Mas foi a partir desse marido que Nora Ney se aproximou do partido comunista, leu Kark Marx e alfabetizou operários da construção civil. Essa inclinação política acabou, por outro lado, lhe custando uma perseguição do governo Vargas e o exílio junto com o segundo marido, o cantor Jorge Goulart. Tendo que viver longe do Brasil, eles passaram a rodar o mundo, fazendo shows na África, Ásia e leste europeu.

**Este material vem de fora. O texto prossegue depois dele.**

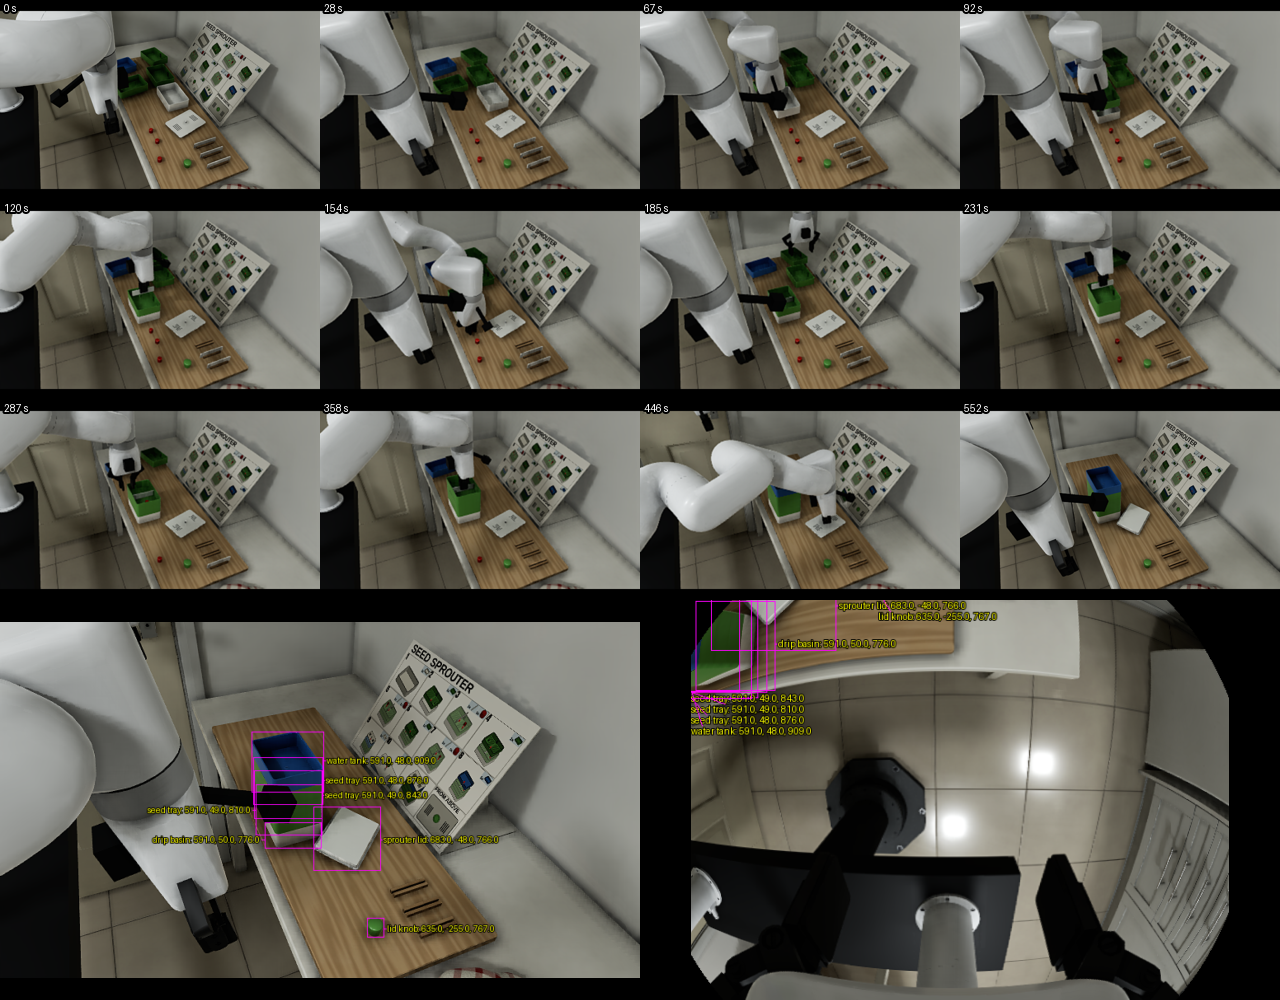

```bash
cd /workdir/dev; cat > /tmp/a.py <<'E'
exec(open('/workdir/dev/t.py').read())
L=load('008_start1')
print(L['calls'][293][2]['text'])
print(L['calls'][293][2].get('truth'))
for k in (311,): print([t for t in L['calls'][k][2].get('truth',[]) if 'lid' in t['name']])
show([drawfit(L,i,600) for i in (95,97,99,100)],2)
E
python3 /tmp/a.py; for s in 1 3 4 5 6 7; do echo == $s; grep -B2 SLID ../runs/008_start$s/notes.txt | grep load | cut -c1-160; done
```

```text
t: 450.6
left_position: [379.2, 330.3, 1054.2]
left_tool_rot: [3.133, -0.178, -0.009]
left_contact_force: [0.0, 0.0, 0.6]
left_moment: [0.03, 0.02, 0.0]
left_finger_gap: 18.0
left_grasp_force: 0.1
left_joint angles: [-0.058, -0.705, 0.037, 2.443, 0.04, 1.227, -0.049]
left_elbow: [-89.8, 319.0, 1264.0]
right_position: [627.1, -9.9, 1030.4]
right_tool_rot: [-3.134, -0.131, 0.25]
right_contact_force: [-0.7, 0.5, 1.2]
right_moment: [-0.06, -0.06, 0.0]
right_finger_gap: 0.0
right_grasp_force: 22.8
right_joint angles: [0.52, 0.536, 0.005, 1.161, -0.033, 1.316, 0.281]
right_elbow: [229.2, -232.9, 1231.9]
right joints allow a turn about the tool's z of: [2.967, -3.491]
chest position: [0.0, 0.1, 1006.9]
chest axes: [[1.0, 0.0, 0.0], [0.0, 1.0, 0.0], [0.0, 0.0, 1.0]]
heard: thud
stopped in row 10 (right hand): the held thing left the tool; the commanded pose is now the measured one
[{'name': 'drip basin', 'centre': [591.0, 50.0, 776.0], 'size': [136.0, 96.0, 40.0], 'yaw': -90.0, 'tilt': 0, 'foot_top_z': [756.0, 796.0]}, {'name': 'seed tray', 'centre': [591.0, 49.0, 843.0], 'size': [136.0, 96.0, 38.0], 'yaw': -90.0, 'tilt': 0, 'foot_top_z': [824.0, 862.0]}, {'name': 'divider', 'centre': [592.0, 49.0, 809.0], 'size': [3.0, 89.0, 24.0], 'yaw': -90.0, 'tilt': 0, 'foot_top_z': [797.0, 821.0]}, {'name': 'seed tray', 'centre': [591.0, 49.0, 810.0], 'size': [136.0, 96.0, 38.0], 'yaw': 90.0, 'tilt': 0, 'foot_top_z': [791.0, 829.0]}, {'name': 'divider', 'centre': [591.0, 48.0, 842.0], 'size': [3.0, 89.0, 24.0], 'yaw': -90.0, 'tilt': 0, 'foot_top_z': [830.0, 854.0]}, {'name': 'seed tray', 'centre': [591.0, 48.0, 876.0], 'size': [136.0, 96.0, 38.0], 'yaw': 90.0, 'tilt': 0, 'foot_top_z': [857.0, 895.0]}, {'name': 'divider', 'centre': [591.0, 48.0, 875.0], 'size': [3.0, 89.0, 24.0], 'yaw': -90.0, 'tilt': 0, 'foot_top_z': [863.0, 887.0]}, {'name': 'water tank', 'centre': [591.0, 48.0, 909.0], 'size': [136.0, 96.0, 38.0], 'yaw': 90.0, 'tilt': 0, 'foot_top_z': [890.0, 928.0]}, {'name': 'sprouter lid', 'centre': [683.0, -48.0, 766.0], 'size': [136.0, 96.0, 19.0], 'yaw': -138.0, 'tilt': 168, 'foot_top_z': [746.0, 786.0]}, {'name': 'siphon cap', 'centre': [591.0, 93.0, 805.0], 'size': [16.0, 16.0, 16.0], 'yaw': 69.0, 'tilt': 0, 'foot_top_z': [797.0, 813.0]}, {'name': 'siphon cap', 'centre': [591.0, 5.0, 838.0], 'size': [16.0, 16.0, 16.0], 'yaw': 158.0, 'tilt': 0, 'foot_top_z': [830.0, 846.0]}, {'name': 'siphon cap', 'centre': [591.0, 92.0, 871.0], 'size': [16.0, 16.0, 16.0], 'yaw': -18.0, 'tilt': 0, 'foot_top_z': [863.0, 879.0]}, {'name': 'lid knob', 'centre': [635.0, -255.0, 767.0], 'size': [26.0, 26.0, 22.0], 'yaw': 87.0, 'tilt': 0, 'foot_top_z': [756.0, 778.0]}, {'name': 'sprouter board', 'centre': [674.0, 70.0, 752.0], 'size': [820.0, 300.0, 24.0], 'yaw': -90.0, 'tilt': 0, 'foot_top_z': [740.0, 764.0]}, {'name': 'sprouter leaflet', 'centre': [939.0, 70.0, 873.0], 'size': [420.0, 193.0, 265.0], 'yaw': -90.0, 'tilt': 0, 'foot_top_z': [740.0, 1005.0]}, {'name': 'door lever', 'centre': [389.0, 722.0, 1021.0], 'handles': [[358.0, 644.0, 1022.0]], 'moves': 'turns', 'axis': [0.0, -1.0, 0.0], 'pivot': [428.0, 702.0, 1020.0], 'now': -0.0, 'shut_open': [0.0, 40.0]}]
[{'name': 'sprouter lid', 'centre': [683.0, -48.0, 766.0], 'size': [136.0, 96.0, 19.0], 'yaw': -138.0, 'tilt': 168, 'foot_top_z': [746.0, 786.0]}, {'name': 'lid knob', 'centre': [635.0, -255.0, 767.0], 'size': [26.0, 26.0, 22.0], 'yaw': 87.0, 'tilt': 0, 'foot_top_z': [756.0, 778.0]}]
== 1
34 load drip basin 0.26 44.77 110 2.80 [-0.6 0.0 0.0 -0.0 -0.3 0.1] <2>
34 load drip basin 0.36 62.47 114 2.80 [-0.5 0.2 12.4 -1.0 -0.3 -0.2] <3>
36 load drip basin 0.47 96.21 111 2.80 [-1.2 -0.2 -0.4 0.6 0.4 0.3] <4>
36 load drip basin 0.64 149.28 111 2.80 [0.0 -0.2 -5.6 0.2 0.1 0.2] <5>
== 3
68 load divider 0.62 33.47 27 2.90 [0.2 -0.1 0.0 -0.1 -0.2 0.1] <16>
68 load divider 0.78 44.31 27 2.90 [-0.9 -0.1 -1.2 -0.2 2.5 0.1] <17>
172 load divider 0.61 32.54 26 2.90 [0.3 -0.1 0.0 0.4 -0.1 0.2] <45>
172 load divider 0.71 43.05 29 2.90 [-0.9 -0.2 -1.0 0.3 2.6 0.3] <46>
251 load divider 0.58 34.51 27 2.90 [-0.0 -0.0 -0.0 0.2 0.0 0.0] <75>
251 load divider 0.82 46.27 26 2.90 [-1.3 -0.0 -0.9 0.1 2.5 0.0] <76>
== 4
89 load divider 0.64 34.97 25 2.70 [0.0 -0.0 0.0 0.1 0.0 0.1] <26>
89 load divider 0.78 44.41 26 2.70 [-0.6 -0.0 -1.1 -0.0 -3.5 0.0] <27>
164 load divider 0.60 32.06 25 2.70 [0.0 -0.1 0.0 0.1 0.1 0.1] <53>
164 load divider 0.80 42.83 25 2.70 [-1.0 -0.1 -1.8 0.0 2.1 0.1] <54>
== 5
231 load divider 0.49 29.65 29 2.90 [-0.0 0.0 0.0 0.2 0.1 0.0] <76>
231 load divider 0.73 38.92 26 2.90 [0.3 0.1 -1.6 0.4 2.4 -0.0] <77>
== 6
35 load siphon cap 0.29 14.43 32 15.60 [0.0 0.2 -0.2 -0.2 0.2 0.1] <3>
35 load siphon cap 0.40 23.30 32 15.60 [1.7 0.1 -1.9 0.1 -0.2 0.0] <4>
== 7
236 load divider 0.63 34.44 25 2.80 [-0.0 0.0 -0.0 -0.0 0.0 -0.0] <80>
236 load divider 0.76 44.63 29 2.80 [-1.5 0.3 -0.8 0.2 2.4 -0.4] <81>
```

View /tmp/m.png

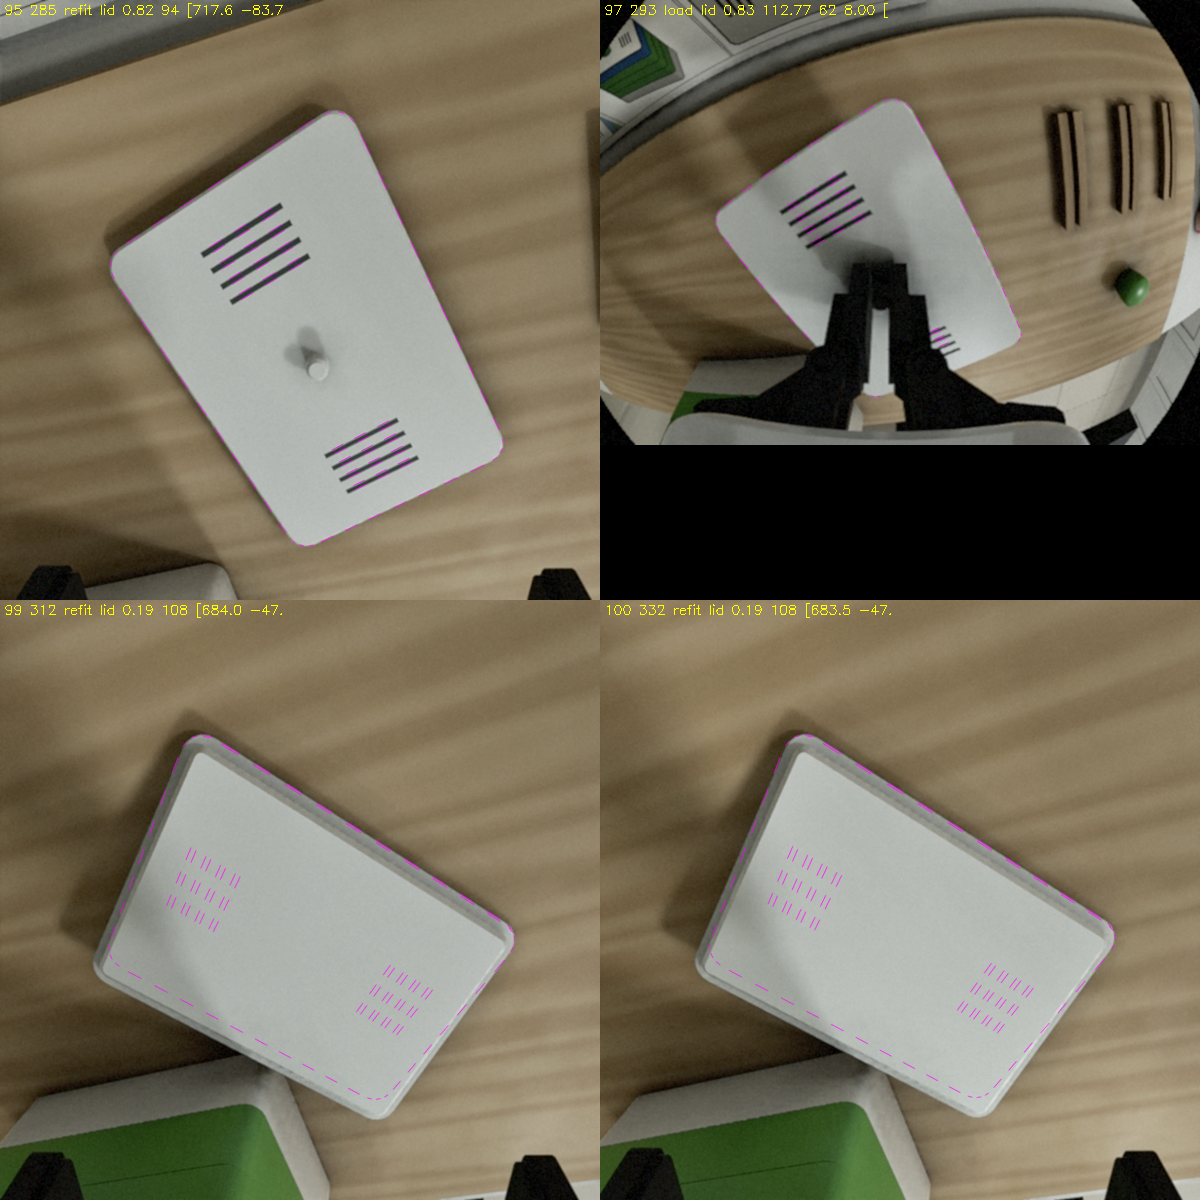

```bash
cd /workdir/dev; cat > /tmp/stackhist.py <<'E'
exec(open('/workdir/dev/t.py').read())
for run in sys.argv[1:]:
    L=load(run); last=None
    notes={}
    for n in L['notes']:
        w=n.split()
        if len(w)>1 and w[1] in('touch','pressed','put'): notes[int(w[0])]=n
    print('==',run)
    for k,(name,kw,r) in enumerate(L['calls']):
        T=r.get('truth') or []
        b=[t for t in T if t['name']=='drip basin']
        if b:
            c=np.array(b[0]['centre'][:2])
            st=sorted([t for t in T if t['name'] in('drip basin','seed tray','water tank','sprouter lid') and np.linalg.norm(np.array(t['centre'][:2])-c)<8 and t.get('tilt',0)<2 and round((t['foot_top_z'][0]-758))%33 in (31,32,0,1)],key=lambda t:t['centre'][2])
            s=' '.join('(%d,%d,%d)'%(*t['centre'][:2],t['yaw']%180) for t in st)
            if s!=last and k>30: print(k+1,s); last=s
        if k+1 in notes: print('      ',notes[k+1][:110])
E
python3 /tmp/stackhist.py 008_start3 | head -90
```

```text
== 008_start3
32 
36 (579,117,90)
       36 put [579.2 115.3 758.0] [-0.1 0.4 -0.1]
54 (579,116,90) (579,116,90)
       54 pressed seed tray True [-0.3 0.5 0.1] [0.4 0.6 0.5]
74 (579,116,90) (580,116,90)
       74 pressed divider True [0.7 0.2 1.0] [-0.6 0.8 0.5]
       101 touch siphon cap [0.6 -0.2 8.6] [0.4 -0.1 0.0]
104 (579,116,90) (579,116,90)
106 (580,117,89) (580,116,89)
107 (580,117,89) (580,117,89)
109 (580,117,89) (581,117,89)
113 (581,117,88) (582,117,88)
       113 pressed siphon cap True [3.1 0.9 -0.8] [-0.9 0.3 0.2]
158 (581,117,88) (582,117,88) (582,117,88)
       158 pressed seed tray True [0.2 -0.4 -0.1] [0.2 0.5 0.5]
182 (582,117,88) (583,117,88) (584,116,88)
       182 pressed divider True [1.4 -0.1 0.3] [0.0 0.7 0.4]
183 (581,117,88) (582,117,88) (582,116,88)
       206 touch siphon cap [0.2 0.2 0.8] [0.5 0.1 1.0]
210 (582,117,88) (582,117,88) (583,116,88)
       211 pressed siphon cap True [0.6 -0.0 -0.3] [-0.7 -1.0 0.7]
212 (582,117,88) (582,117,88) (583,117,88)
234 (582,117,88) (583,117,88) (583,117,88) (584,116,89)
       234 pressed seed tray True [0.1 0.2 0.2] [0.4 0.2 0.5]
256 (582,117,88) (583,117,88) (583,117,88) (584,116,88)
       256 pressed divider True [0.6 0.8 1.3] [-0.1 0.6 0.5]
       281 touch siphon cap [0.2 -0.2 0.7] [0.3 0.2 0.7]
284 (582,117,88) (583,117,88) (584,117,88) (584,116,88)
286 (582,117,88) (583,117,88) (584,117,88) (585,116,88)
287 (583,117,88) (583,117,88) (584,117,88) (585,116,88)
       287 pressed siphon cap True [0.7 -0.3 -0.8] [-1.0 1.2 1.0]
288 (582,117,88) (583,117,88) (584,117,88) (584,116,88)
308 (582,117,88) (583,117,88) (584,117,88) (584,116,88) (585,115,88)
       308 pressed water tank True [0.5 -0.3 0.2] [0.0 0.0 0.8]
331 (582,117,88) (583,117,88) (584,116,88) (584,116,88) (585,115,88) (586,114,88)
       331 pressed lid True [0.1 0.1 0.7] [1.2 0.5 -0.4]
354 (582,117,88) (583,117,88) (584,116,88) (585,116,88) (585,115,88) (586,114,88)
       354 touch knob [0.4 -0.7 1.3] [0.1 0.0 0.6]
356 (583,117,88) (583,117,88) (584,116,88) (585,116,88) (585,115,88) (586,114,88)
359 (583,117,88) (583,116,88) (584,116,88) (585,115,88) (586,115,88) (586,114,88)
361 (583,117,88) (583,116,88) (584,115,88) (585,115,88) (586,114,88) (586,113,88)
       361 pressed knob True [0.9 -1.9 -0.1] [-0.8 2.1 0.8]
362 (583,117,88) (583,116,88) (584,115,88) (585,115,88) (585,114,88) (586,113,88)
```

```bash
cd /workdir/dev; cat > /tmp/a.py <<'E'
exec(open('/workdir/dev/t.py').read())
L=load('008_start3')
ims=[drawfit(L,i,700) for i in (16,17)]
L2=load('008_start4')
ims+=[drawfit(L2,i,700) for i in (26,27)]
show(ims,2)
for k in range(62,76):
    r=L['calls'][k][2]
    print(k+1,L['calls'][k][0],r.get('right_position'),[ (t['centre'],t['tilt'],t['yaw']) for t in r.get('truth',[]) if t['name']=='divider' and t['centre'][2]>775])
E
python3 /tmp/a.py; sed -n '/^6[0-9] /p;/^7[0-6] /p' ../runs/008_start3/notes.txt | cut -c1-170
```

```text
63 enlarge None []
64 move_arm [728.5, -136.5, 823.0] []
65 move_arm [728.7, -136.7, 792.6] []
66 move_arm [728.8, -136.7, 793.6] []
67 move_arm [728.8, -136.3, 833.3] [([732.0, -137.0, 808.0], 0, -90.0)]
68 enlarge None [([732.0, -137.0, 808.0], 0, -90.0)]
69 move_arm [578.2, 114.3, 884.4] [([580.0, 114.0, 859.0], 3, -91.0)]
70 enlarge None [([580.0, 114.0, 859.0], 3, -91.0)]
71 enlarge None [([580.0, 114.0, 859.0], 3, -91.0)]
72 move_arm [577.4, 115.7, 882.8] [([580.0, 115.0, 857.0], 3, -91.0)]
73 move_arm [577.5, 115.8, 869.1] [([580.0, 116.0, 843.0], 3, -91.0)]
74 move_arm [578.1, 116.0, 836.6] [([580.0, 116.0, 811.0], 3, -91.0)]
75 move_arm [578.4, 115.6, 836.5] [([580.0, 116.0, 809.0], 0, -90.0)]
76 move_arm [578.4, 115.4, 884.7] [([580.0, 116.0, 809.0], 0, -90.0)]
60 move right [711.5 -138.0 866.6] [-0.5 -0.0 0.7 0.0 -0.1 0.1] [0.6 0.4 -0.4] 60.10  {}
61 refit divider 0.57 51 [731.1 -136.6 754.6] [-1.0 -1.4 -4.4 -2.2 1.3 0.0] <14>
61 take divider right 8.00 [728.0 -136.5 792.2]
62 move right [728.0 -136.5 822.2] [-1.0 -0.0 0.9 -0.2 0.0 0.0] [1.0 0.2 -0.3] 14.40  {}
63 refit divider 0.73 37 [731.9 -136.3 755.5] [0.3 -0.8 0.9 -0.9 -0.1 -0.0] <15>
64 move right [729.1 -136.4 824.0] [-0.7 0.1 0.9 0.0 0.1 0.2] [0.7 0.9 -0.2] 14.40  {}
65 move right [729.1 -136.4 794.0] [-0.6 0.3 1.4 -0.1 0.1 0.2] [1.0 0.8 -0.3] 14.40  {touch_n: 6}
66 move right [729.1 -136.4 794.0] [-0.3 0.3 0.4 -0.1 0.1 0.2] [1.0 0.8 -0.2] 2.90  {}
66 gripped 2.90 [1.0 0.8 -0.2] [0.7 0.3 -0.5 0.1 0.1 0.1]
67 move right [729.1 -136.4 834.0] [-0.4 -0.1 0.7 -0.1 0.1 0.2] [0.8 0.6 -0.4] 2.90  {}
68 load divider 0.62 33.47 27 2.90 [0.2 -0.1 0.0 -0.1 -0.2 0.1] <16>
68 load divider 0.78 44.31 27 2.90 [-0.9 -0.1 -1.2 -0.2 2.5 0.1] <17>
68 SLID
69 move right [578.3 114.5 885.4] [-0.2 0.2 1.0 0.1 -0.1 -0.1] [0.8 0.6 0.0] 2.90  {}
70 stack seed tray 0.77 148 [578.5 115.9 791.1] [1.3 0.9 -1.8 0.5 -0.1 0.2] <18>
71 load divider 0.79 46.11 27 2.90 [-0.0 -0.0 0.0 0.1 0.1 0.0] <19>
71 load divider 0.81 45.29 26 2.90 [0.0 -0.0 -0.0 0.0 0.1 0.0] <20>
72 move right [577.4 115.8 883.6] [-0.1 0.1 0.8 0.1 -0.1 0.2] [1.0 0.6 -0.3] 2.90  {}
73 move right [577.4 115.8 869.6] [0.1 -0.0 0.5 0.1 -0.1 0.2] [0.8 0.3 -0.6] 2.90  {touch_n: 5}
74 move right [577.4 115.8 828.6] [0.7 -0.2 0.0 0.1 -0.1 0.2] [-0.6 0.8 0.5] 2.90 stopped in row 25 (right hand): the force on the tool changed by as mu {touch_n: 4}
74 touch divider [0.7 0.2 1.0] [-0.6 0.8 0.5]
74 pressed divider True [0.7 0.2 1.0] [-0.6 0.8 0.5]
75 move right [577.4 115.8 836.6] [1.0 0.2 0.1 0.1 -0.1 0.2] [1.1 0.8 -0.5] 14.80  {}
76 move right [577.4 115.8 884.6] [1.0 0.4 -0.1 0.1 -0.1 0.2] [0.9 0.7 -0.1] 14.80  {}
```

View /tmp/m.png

O peso da vida e da distância rendeu um alcoolismo a Nora, que ela tratou nos Alcoólicos Anônimos. A estrela do Copacabana Palace dos anos 1950, uma das divas da Rádio Nacional, amiga de Maysa, dividiu com outras companheiras de ofício o espetáculo “Rainhas do Rádio”, que ficou em cartaz por décadas. Aos 70 anos, depois de sofrer um derrame, precisou parar de cantar e faleceu em 2003 vítima de um câncer.

Notas musicais

O baixista cearense Michael Pipoquinha lançou esta semana "Maurício", novo single do disco "Um Novo Tom". A faixa é uma homenagem a um amigo de infância, hoje falecido. O disco tem direção do pianista Thiago Almeida. Afilhado artístico de Arthur Maia, Pipoquinha tem se destacado ao lado de estrelas da MPB e na cena instrumental jazz, nacional e internacional.

Um ano depois de chamar atenção como integrante do The Voice , Claudya anunciou pelas redes sociais o novo disco. "A nossa bossa sempre jovem" é uma homenagem à bossa nova e à jovem guarda, com 10 versões inéditas unindo os dois estilos. Os arranjos e direção são do pianista Alex Vianna. Seu último disco foi "Pra sempre amanhecer" (2016).

O mais-que-rapper Criolo programa pra maio o lançamento de "Sobre viver", seu novo disco e show. Misturando composições novas e antigas, o disco está sendo pensado junto com o show e vai reunir singles recentes como "Fellini" e "Cleane". Ainda este ano, Criolo também participa de um tributo a Benito de Paula cantando "Charlie Brown".